Marangoni-Ghoreyshi Yasmin Garcia, Franca Thiago, Esteves José, Maranni Ana, Pereira Portes Karine Dorneles, Cena Cicero, Leal Cassia R B
UFMS - Universidade Federal de Mato Grosso do Sul, Graduate Program in Veterinary Science (CIVET) Campo Grande MS Brazil.
UFMS - Universidade Federal de Mato Grosso do Sul, Optics and Photonic Lab (SISFOTON-UFMS) Campo Grande MS Brazil
RSC Adv. 2023 Aug 21;13(36):24909-24917. doi: 10.1039/d3ra03518b.

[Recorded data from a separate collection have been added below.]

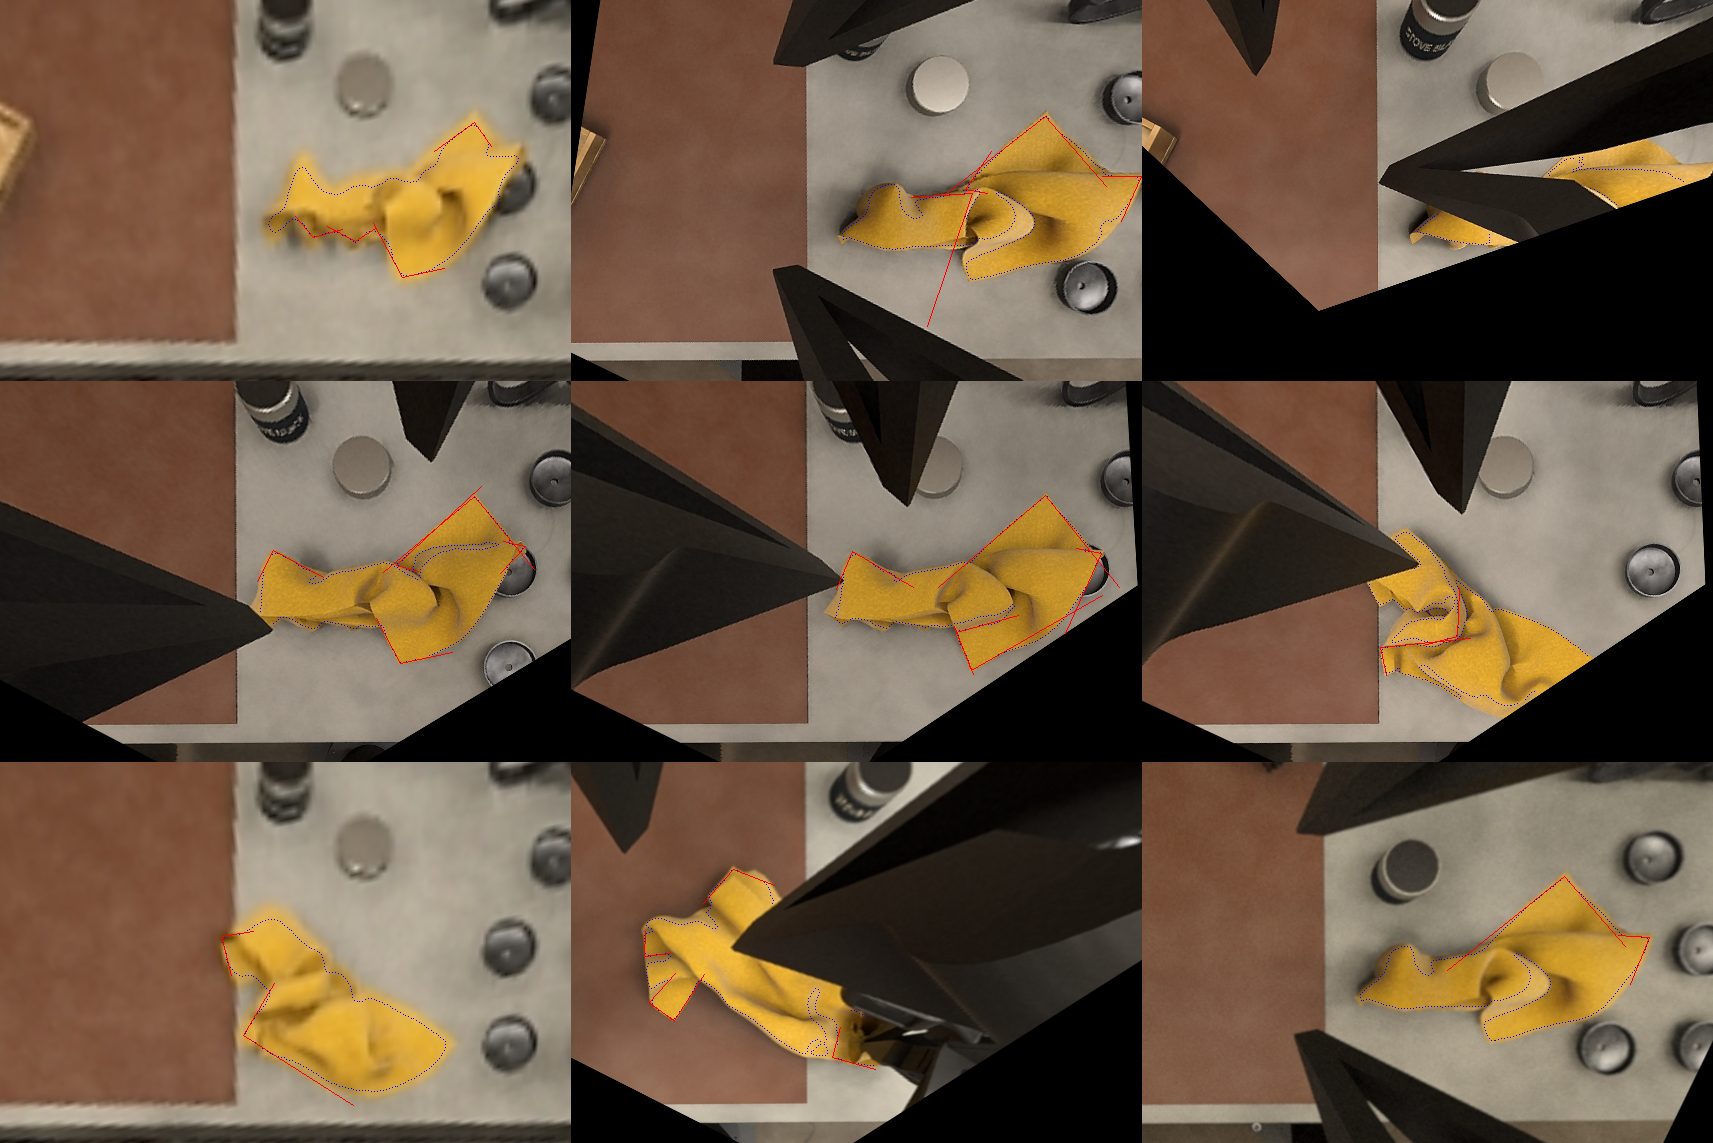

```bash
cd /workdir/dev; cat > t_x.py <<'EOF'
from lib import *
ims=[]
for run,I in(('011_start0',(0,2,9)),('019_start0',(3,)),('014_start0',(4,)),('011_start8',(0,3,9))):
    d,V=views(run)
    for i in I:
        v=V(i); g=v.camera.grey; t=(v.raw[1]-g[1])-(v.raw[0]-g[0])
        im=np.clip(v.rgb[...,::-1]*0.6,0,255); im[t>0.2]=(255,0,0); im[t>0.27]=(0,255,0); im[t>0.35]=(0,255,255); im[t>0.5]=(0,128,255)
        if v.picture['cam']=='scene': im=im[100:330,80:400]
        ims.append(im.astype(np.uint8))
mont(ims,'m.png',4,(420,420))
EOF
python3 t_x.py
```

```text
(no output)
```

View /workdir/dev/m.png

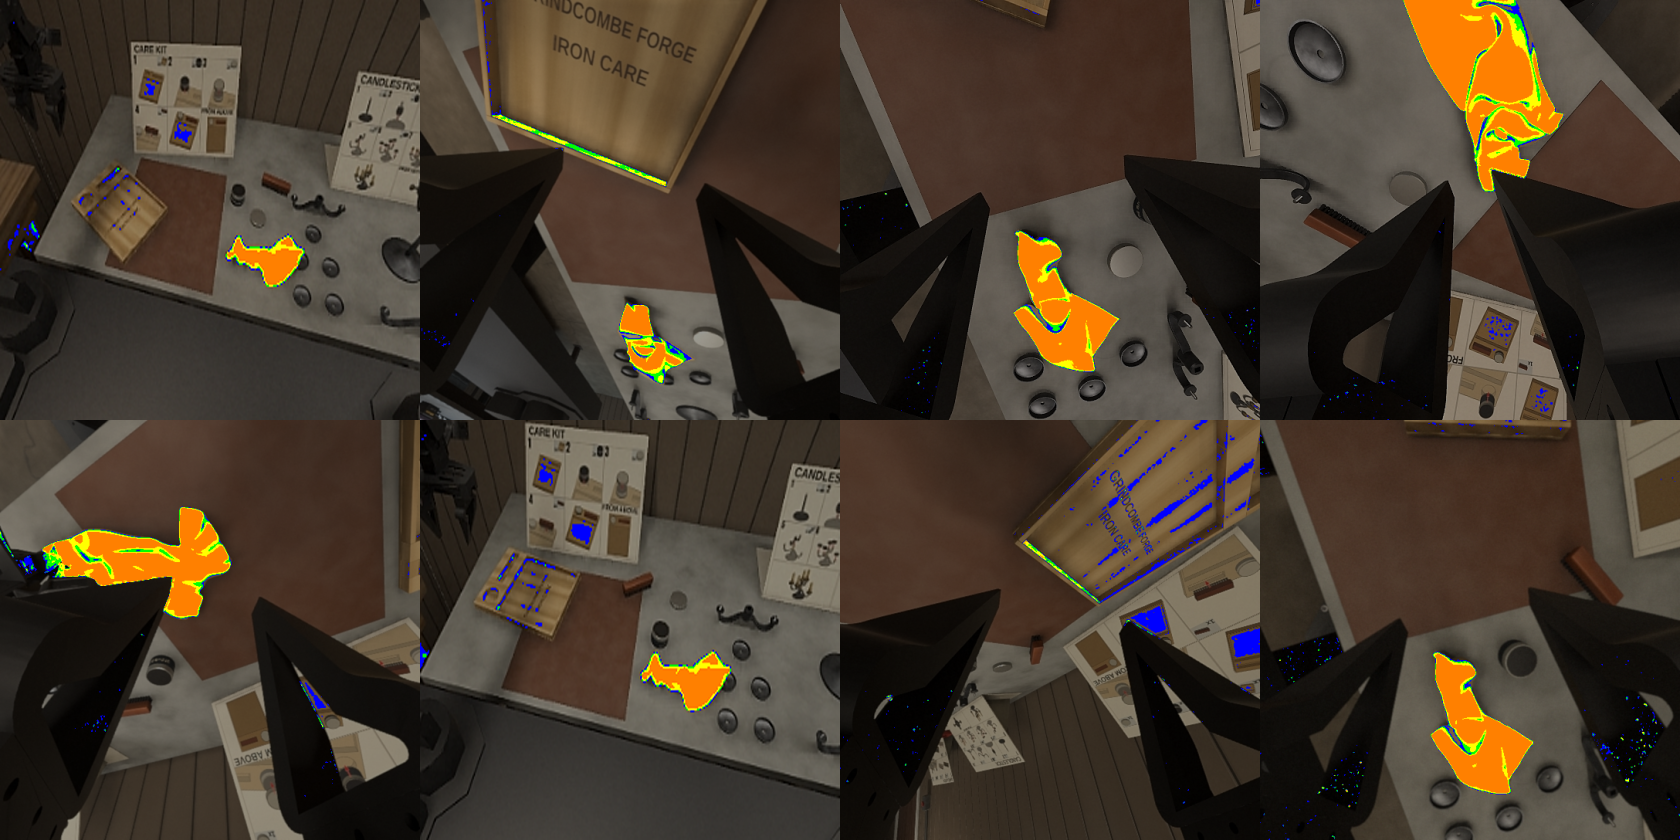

The identification of multidrug-resistant strains from species responsible for diarrhea in calves still faces many laboratory limitations and is necessary for adequately monitoring the microorganism spread and control. Then, there is a need to develop a screening tool for bacterial strain identification in microbiology laboratories, which must show easy implementation, fast response, and accurate results. The use of FTIR spectroscopy to identify microorganisms has been successfully demonstrated in the literature, including many bacterial strains; here, we explored the FTIR potential for multi-resistant identification. First, we applied principal component analysis to observe the group formation tendency; the first results showed no clustering tendency with a messy sample score distribution; then, we improved these results by adequately selecting the main principal components which most contribute to group separation. Finally, using machine learning algorithms, a predicting model showed 75% overall accuracy, demonstrating the method's viability as a screaming test for microorganism identification.
从引起犊牛腹泻的物种中鉴定多重耐药菌株仍面临许多实验室限制,而这对于充分监测微生物传播和控制至关重要。因此,有必要开发一种用于微生物学实验室细菌菌株鉴定的筛查工具,该工具必须易于实施、响应迅速且结果准确。文献中已成功证明使用傅里叶变换红外光谱(FTIR)来鉴定微生物,包括许多细菌菌株;在此,我们探索了FTIR在多重耐药鉴定方面的潜力。首先,我们应用主成分分析来观察组群形成趋势;初步结果显示没有聚类趋势,样本得分分布混乱;然后,我们通过充分选择对组群分离贡献最大的主要主成分来改善这些结果。最后,使用机器学习算法,一个预测模型显示总体准确率为75%,证明了该方法作为微生物鉴定筛查测试的可行性。